- Born: 11 December 1985 (age 40) Rehovot, Israel
- Genres: Rap rock; alternative rock; alternative hip hop; pop rock; pop punk;
- Occupations: Actor; rapper; director; playwright; poet; singer; songwriter;

= Amit Ulman =

Israeli musical artist

Amit Ulman (עמית אולמן; born 11 December 1985) known professionally by his stage name Pedro Grass, is an Israeli actor, director, playwright, rapper and singer. He is the winner of the Golden Porcupine Award for Music and for writing the plays "This City" and "Dream High School". Ulman is one of the founders of Poetry Slam Israel.

==Biography==
Ulman was born in Rehovot and grew up in the nearby town of Kiryat Ekron. As a teenager he was active in the Rehovot Youth Theater. He served in the IDF as a fighter in the Duvdevan Unit. He fought in the Second Lebanon War. In 2010 he began studying at the Nissan Nativ Acting Studio in Jerusalem. In 2011 he began working and creating as part of the Incubator Theater.

==Career==
===Poetry Slam===
Ulman became interested in spoken word poetry in his youth after watching Saul Williams film "Slam". In 2010 he joined the first Israeli spoken word line, WORD UP, first as a participant and later as a co-producer.

In 2011 he initiated and produced the first poetry slam events as part of the Incubator Theater. At the same time, together with Eriq Aver and Nili Kopler, he began producing additional events across the country. The three founded Poetry Slam Israel. In 2012 he won the "Grand Slam" (the national poetry slam championship).

==Theater==
In 2011 he began working as an actor at the Incubator Theater and acted in various plays.

In 2012 he staged the play "This City" at the Incubator Theater. Ulman acts in the play, and is also the director, writer and composer together with Jimbo J and Itzik Paztzati. Ulman won the Golden Porcupine Awards for directing the play and for writing the play. The play also won the Music Award and the Outstanding Ensemble Award.

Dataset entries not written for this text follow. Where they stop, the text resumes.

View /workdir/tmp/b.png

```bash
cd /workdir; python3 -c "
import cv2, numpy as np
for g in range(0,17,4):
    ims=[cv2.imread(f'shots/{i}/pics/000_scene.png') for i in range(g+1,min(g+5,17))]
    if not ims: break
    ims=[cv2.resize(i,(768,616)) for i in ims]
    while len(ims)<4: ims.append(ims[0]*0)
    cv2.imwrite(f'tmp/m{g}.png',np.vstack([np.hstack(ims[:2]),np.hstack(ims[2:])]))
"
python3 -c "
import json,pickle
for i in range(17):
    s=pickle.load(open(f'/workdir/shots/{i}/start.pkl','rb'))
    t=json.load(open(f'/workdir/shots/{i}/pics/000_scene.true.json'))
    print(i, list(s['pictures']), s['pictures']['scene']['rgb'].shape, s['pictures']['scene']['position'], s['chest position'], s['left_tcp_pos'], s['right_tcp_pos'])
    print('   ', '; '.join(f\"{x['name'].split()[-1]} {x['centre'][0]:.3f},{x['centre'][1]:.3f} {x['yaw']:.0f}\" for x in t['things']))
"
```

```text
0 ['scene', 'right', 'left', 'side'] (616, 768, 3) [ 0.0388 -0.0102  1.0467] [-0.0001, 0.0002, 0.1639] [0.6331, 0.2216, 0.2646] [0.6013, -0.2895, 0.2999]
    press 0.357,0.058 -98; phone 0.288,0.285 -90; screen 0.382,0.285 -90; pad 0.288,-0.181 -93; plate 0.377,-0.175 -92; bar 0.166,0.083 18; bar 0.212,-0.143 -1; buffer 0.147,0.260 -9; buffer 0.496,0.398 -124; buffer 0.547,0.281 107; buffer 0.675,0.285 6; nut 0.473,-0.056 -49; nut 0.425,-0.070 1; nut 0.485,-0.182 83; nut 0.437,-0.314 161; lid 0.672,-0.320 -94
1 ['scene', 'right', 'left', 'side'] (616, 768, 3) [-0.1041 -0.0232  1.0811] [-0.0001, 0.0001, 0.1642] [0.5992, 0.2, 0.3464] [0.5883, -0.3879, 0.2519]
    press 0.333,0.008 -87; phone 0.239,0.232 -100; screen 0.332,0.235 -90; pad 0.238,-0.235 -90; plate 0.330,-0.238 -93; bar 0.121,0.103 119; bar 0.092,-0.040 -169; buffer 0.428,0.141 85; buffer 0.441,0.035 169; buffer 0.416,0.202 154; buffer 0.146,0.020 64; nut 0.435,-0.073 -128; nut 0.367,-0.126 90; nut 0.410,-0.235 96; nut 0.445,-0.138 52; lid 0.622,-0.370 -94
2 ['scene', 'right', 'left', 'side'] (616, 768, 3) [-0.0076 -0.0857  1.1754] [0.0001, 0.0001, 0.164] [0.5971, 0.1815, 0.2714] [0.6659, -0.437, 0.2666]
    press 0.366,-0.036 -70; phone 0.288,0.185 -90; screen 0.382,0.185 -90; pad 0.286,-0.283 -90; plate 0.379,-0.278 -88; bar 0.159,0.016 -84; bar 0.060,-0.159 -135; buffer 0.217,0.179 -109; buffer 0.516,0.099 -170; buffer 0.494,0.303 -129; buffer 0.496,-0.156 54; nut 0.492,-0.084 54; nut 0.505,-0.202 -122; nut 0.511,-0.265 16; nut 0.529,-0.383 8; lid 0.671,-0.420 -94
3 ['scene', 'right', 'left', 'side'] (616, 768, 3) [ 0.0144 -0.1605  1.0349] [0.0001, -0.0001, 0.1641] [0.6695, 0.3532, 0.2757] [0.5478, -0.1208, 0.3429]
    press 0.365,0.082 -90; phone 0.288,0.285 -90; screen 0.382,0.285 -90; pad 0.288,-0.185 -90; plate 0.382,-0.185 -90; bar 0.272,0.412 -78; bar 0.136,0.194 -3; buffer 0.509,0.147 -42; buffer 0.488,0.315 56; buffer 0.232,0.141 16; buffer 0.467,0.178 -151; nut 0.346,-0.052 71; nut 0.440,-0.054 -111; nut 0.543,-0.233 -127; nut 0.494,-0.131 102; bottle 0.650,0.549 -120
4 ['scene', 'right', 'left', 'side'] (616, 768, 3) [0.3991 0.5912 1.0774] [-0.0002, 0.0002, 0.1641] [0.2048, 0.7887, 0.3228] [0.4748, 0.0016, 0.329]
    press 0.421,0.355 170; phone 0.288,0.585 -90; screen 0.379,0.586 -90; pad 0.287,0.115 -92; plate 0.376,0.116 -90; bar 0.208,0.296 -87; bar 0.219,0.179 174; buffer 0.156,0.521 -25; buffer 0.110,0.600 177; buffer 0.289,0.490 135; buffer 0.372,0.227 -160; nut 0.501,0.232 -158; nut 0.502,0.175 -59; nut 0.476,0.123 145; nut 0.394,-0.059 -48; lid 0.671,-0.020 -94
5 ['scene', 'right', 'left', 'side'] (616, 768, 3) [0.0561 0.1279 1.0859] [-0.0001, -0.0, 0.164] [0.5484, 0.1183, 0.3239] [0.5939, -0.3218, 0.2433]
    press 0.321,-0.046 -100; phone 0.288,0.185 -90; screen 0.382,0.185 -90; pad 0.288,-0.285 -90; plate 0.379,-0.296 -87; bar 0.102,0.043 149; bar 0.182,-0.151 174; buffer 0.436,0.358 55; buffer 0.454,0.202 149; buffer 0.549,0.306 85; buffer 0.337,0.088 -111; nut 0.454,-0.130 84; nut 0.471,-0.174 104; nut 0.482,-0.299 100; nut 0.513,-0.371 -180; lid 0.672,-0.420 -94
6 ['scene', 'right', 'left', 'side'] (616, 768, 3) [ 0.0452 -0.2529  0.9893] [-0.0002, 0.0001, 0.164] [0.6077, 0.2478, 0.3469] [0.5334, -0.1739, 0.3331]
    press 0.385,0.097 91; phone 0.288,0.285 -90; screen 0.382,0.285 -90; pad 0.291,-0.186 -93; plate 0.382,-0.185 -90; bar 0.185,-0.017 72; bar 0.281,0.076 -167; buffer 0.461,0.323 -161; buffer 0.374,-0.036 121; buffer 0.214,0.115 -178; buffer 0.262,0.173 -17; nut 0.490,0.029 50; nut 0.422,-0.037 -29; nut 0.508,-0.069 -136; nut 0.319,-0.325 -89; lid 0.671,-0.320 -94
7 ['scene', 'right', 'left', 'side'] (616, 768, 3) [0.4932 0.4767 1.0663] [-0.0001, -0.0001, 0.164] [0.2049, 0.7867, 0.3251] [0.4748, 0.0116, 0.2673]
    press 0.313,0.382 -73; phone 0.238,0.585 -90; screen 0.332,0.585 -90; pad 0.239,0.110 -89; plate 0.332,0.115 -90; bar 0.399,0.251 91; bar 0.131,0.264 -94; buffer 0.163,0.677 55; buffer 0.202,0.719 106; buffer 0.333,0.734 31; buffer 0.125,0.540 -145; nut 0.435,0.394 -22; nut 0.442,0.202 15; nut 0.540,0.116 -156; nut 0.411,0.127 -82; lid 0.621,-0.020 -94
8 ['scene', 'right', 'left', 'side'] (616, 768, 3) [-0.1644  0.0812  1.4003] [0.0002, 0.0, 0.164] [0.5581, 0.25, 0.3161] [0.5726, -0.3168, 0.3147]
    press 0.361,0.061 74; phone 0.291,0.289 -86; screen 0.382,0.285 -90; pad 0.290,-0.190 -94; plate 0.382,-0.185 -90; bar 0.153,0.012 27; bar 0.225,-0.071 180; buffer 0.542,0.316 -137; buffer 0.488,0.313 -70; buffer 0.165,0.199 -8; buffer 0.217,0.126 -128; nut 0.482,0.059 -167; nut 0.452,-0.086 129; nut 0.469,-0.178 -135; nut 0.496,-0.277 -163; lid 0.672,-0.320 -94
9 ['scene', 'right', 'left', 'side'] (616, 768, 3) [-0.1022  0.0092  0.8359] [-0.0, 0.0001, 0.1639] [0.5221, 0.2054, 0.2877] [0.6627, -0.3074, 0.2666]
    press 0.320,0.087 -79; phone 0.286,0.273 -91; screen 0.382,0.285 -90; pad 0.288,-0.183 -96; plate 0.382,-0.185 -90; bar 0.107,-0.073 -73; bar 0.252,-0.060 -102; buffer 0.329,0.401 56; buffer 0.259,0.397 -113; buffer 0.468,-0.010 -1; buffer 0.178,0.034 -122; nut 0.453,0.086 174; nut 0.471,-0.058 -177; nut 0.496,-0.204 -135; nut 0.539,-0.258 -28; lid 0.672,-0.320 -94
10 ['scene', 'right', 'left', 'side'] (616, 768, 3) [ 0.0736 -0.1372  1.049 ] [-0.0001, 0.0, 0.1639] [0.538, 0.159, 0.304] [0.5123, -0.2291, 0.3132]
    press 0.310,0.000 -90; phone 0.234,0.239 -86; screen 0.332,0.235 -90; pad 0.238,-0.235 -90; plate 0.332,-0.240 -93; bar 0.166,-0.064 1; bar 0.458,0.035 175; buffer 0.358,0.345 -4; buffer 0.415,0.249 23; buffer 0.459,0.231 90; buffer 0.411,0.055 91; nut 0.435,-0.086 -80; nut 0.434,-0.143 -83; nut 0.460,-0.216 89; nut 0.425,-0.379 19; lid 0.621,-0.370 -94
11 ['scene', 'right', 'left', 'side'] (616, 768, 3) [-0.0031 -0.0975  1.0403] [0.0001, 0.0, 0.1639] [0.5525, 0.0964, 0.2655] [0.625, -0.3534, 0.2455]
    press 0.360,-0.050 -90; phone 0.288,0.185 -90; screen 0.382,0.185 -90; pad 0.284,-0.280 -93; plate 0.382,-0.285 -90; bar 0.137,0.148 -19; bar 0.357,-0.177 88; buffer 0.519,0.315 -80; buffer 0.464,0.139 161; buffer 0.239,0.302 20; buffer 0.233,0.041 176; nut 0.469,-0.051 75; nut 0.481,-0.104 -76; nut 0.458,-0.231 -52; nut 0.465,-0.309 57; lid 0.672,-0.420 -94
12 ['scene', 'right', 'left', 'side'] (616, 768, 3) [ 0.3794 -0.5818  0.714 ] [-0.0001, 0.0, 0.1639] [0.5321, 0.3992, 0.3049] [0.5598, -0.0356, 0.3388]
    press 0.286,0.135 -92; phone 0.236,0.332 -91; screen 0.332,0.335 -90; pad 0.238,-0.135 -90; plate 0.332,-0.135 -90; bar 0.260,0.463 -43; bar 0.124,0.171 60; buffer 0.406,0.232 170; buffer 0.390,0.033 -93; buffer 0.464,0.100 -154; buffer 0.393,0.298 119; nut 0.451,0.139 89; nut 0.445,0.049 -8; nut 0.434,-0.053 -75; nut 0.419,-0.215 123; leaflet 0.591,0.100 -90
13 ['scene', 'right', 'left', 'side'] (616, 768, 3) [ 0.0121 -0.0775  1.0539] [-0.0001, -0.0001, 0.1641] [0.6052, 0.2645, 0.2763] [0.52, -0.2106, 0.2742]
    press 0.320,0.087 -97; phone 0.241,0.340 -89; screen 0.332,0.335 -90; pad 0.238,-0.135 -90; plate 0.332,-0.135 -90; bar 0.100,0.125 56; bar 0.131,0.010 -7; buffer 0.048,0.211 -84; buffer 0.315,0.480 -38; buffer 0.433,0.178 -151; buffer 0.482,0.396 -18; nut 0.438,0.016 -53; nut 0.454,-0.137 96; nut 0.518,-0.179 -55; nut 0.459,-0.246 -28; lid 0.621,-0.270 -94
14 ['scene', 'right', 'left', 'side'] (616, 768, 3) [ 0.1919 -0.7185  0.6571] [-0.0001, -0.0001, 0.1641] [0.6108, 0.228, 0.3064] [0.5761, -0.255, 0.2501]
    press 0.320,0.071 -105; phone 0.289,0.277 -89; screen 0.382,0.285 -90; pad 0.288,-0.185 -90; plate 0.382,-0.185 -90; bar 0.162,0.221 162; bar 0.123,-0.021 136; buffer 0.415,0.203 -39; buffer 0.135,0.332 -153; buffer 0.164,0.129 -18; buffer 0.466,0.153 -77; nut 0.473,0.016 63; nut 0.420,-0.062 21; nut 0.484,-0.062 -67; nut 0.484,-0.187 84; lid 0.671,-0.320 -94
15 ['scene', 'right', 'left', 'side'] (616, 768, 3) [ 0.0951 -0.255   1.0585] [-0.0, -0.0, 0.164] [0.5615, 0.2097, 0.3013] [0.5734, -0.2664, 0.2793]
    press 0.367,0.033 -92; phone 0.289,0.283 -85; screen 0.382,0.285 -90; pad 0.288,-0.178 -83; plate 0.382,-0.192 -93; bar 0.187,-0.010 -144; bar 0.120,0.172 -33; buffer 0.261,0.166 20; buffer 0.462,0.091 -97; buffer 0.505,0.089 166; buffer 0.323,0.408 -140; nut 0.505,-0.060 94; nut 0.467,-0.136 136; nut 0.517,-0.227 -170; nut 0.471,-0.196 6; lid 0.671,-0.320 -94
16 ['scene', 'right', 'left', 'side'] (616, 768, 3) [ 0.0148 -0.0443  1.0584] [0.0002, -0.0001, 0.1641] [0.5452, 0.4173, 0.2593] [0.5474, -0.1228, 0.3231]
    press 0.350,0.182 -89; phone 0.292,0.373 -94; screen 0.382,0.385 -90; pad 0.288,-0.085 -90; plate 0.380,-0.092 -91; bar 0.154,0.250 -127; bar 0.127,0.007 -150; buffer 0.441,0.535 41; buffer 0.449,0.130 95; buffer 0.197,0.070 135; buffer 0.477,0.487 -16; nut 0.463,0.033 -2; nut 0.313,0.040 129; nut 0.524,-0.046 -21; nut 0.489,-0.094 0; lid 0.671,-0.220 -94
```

In 2014 he staged "The Tragedy of Macbeth", a spoken word adaptation of William Shakespeare's text, at the Incubator Theater. Ulman acts in the play, and is also the director, translator and chief adapter.
In 2016 he staged the play "Dream High School", Ulman acts in the play, and is also the director, and wrote and composed it together with Jimbo J and Omer Mor. The play won the Golden Porcupine Award for Outstanding Ensemble.

==Music==
In 2003, at the age of 17, he co-founded the band A.N.D. together with Omer Mor and Omer Habron and other rappers. In 2009 the band changed its name to "The Victor Jackson Show".

In 2010 he began performing under the stage name "Pedro Grass" at various poetry events. In 2017 he released the book-album "Parentheses" which includes musical arrangements of spoken word poetry.

In 2019 he announced that he had parted ways with his stage name and that his next album would be released under his real name.

In November 2019, Amit Ulman released the single "Your Song" which will be featured on his upcoming second album.

==Voice acting==
In 2019 Ulman voiced the character Hector Flapmaiker from the Israeli video game Piposh: The Audition.

==Television==

In 2021 he began participating in Ha'Chanut She'Yesh Ba HaKol on Kan 11.

In 2023 his film "This City" will be released, an Israeli rap opera detective film based on the play of the same name.